Reverend Dr Ayeebo who is also a Member of the Council of State, further called on the Domestic Violence and Victim Support Unit (DVVSU) of the Ghana Police Service, the Commission for Human Rights and Administrative Justice (CHRAJ), the Departments of Women and Children, the Centre for National Culture (CNC) as well as the National Commission for Civic Education (NCCE), to collaborate effectively at ensuring that they combine education and action in eliminating the phenomenon.
A Senior Investigator with CHRAJ in the Upper East Region, Mr Mohammed Tiamiyu, who presented a paper on “Domestic Violence and the Law,” said domestic violence in families was not limited to only the battery of women, but that child abuse whether verbal or physical, abusive and offensive words against partners, among host of unhealthy grudges in the family, constituted elements of domestic violence.
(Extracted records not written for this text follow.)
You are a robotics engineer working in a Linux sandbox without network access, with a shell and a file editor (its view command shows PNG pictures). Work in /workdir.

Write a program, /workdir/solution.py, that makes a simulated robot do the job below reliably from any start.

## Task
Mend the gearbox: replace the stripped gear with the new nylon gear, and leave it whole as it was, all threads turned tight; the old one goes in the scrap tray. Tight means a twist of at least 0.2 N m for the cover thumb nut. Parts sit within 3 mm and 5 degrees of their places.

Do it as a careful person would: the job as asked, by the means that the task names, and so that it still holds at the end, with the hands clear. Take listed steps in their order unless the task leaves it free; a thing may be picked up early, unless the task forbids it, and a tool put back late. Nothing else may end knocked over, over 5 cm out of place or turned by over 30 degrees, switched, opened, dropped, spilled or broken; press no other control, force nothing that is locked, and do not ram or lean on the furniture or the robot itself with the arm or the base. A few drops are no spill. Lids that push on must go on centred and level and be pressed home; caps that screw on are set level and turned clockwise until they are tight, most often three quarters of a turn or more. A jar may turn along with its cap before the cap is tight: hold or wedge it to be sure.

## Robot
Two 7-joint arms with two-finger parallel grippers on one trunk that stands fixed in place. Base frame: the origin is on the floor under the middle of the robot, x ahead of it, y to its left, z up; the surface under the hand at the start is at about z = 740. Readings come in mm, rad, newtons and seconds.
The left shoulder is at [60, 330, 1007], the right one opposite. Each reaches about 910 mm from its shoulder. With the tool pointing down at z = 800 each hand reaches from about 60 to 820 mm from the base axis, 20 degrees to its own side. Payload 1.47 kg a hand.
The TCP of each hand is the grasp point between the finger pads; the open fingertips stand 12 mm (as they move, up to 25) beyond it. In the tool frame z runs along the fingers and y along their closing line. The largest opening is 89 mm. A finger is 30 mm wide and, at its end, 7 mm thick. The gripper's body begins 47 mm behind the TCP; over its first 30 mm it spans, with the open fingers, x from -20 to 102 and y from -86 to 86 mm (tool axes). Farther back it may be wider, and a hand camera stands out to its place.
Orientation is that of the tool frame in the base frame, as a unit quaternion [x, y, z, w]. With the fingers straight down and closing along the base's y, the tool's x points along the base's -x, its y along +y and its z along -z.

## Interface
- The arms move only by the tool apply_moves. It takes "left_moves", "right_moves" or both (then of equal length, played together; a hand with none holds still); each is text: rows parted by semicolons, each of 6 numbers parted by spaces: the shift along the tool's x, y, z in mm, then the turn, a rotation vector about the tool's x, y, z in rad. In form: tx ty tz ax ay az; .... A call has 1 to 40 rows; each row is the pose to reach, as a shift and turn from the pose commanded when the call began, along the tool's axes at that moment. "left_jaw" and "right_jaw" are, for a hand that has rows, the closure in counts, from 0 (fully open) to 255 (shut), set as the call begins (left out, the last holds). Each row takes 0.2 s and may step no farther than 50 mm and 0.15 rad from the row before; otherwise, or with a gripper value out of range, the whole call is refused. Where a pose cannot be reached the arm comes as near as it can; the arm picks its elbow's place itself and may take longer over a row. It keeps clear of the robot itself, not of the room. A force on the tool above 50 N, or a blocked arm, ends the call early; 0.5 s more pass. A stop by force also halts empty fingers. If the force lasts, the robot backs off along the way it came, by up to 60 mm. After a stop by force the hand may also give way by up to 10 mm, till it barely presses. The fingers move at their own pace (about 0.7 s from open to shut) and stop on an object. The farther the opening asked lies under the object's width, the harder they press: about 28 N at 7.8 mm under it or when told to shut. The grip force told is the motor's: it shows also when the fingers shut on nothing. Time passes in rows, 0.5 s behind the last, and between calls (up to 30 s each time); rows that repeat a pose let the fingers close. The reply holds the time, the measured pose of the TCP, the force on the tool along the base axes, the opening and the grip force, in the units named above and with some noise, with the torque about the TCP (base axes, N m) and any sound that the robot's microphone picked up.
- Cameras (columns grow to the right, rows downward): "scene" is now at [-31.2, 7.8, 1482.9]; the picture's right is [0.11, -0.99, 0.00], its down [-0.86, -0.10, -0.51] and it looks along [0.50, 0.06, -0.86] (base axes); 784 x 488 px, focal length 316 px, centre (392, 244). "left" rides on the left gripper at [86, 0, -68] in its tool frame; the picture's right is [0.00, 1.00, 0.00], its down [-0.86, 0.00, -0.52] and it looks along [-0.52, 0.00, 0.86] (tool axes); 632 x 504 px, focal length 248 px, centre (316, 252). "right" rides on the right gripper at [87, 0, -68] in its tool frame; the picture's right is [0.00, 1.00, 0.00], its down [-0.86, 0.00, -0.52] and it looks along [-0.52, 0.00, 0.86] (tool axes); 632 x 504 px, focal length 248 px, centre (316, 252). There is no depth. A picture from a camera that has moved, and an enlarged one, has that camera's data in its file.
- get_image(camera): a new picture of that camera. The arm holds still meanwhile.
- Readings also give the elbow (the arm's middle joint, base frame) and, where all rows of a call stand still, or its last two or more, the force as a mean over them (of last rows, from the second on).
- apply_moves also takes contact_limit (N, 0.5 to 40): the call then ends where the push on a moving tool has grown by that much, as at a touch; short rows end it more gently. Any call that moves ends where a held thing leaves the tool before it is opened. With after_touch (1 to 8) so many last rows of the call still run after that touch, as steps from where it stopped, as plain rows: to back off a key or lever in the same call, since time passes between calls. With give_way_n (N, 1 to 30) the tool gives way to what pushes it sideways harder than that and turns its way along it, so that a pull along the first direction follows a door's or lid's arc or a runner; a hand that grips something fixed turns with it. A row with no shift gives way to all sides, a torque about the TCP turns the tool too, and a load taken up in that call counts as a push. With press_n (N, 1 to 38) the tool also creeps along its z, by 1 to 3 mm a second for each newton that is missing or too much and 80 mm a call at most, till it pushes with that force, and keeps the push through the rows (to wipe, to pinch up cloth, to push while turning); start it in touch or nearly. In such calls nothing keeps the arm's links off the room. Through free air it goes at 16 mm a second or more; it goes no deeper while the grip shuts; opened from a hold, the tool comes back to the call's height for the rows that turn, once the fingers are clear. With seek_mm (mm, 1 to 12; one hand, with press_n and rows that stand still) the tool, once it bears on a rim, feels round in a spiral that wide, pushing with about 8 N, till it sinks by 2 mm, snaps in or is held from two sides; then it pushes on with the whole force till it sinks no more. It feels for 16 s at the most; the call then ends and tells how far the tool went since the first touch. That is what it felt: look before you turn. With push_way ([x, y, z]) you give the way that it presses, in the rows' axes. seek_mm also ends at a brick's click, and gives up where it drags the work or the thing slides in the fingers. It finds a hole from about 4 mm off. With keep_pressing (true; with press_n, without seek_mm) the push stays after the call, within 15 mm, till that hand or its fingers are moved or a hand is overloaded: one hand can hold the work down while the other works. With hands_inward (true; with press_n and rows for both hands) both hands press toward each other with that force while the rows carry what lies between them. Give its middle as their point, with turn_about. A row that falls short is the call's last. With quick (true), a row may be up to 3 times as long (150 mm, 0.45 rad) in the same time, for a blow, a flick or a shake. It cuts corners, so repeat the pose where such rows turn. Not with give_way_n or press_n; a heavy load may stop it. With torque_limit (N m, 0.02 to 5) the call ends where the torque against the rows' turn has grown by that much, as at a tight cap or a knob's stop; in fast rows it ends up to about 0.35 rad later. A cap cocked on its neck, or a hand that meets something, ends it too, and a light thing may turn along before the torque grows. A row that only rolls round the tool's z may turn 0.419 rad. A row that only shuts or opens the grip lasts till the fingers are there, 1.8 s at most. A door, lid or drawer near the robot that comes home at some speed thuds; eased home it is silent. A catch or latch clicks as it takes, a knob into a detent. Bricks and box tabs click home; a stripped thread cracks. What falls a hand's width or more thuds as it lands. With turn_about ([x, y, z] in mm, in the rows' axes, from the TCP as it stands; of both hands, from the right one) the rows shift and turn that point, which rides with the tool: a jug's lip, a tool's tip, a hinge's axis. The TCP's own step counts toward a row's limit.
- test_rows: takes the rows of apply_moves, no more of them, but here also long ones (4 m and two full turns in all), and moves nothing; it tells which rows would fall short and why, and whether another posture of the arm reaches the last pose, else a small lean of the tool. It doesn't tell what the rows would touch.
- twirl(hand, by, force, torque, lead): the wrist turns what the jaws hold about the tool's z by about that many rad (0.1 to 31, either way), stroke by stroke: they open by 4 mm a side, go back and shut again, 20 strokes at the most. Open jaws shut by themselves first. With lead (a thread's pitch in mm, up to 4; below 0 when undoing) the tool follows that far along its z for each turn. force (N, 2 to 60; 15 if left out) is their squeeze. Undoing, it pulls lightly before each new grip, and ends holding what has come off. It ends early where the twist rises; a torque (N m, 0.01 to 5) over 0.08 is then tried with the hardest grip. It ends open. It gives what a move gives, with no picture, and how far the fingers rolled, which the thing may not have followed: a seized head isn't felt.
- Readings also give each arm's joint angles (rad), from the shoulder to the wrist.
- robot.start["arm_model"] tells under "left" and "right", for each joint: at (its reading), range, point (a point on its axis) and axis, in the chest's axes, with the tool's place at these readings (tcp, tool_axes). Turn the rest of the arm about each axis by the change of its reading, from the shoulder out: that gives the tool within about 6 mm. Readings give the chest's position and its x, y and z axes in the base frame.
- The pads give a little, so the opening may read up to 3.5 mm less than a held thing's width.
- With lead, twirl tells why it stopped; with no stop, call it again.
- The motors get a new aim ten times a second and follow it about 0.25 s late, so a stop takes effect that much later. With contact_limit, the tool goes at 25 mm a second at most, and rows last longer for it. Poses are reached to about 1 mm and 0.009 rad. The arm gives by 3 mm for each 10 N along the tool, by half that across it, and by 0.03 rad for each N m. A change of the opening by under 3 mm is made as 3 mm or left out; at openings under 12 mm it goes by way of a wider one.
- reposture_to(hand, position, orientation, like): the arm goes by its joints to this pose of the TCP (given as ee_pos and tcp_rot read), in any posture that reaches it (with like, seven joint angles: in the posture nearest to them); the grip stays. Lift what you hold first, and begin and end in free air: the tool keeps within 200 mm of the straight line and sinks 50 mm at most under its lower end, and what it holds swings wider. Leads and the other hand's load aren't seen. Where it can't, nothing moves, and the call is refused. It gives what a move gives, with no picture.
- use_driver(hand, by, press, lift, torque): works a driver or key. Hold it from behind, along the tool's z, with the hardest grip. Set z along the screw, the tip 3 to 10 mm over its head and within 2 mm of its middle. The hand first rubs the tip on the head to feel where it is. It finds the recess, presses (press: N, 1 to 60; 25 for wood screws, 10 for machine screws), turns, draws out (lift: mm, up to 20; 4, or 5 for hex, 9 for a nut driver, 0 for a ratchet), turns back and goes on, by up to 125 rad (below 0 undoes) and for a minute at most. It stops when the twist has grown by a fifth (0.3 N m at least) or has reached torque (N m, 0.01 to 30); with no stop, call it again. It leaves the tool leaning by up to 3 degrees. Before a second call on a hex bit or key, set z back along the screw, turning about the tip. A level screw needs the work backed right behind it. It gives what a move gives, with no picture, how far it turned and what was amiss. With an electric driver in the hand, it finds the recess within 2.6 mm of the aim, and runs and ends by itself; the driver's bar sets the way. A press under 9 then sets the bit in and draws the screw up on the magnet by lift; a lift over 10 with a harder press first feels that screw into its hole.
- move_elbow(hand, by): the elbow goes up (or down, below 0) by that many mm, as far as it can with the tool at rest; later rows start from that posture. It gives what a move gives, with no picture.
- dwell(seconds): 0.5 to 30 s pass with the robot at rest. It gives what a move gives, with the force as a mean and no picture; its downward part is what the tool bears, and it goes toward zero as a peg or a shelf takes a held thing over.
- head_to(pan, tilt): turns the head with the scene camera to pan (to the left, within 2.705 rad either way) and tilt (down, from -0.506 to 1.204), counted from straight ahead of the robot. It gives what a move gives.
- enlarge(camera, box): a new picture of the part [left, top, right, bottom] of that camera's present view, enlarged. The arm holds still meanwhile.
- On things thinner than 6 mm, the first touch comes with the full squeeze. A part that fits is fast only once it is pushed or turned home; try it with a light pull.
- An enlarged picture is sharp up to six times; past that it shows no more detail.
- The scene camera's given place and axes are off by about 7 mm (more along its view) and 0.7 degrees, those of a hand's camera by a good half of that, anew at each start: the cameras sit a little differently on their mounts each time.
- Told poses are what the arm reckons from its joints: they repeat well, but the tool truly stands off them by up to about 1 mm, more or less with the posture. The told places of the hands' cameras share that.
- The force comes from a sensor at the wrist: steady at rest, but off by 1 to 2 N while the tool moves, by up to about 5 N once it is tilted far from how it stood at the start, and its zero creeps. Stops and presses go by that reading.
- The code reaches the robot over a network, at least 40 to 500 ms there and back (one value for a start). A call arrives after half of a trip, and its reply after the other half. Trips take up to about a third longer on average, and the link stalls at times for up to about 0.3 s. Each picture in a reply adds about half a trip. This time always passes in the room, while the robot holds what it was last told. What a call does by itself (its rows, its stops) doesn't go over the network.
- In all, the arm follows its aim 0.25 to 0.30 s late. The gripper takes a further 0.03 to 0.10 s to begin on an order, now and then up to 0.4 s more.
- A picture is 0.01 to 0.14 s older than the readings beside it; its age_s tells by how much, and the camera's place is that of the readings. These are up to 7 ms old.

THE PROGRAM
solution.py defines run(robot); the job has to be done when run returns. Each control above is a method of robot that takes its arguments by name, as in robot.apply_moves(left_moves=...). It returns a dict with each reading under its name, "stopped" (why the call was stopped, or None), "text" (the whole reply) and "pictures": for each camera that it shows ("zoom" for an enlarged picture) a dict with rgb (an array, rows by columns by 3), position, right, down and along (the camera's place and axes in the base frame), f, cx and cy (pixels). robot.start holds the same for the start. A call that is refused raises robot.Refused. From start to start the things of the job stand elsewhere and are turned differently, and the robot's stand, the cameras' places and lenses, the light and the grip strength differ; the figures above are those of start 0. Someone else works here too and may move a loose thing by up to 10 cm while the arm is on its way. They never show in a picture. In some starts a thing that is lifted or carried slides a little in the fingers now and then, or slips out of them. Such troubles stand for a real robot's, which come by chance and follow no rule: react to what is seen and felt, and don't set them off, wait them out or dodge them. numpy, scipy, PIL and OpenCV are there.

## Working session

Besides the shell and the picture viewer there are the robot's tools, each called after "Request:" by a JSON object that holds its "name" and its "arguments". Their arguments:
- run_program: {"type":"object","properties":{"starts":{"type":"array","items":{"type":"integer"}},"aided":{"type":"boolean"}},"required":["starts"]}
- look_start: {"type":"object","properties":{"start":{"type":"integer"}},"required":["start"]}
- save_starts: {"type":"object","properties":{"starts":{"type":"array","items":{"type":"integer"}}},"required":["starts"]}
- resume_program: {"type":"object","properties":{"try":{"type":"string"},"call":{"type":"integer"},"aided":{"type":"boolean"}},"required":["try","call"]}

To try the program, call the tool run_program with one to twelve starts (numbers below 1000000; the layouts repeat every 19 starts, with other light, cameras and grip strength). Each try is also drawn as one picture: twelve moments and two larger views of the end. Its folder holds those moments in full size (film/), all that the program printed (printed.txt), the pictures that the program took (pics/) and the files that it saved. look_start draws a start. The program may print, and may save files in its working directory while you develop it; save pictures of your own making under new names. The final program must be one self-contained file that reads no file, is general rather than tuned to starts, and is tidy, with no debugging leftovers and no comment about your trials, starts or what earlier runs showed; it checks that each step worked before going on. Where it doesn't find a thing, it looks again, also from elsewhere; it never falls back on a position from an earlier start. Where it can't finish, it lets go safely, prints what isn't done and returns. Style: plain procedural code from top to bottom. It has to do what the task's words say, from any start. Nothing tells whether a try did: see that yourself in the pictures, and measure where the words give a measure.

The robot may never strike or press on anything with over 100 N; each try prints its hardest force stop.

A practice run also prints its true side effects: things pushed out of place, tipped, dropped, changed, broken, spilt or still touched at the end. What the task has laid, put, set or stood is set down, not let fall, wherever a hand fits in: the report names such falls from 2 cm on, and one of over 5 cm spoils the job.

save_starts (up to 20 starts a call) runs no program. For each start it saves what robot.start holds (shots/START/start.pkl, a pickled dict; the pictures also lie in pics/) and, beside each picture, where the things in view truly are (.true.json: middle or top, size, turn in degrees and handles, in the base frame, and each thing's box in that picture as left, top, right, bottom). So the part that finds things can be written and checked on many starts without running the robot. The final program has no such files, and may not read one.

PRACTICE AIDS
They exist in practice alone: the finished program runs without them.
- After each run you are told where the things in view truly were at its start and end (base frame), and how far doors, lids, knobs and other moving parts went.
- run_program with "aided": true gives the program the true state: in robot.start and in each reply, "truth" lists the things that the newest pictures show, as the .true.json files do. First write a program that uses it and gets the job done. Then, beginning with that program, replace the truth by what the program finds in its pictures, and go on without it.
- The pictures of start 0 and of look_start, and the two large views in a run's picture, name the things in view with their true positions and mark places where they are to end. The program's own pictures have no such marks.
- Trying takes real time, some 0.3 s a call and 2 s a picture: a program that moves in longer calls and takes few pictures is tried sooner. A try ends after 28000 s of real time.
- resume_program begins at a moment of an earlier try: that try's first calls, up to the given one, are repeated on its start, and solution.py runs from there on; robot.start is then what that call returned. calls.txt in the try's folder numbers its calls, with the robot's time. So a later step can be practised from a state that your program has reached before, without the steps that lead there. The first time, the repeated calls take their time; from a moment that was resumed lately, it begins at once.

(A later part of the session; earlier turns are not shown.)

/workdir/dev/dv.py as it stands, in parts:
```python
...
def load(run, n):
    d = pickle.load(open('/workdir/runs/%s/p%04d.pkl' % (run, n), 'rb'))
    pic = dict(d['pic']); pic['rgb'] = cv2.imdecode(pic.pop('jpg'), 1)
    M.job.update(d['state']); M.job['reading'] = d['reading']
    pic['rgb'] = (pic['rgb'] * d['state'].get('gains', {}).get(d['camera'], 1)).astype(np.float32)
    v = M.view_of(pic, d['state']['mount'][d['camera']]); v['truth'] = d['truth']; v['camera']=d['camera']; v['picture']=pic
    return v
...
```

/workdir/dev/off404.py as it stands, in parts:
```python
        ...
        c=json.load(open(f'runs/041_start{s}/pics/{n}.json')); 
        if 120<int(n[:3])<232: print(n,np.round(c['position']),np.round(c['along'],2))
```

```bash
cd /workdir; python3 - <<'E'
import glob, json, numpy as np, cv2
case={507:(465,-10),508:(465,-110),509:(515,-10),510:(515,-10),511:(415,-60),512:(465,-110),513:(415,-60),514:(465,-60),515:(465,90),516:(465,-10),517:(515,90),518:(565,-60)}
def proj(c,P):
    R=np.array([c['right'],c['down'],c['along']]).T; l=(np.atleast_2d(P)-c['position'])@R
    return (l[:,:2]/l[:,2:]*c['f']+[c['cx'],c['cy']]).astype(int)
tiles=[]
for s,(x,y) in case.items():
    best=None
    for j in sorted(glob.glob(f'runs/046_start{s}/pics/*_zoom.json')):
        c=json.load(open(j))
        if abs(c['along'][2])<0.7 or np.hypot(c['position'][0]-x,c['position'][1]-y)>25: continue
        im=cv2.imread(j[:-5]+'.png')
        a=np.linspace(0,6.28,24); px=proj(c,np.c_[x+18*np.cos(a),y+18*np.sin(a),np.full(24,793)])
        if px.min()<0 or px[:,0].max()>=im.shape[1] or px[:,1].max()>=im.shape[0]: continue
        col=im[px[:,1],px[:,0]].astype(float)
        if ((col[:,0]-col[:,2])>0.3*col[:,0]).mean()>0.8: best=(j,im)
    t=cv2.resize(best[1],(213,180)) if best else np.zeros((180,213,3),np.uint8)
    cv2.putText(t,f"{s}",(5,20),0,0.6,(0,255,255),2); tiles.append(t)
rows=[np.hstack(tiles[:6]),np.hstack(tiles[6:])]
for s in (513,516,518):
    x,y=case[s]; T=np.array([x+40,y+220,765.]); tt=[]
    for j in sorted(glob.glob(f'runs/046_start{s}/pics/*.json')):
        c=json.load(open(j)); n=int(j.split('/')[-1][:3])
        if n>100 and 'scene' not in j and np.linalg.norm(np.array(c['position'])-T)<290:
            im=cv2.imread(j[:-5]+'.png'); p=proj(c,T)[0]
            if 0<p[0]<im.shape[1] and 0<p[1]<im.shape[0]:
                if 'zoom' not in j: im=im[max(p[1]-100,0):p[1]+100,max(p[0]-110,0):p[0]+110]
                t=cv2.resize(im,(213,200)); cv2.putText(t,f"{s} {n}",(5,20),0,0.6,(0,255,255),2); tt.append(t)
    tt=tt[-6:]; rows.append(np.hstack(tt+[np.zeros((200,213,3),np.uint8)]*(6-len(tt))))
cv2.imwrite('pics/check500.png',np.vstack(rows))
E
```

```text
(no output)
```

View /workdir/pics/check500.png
He added that physical abuse including forceful confinement or detention of another person, deprivation of a partner or a member of the family from accessing the necessities of life, subjecting one to cruel and inhuman treatment, sexual and economic abuse as well as emotional and psychological exploitation of a family member, constituted domestic violence.
Mr Tiamiyu stated that domestic violence was a human rights issue which was treated strictly as such under the Domestic Violence Law, Act 732, adding that the various laws enforcement agencies would treat such cases with the necessary attention they deserved irrespective of who the offenders were, whether it is the man or the woman.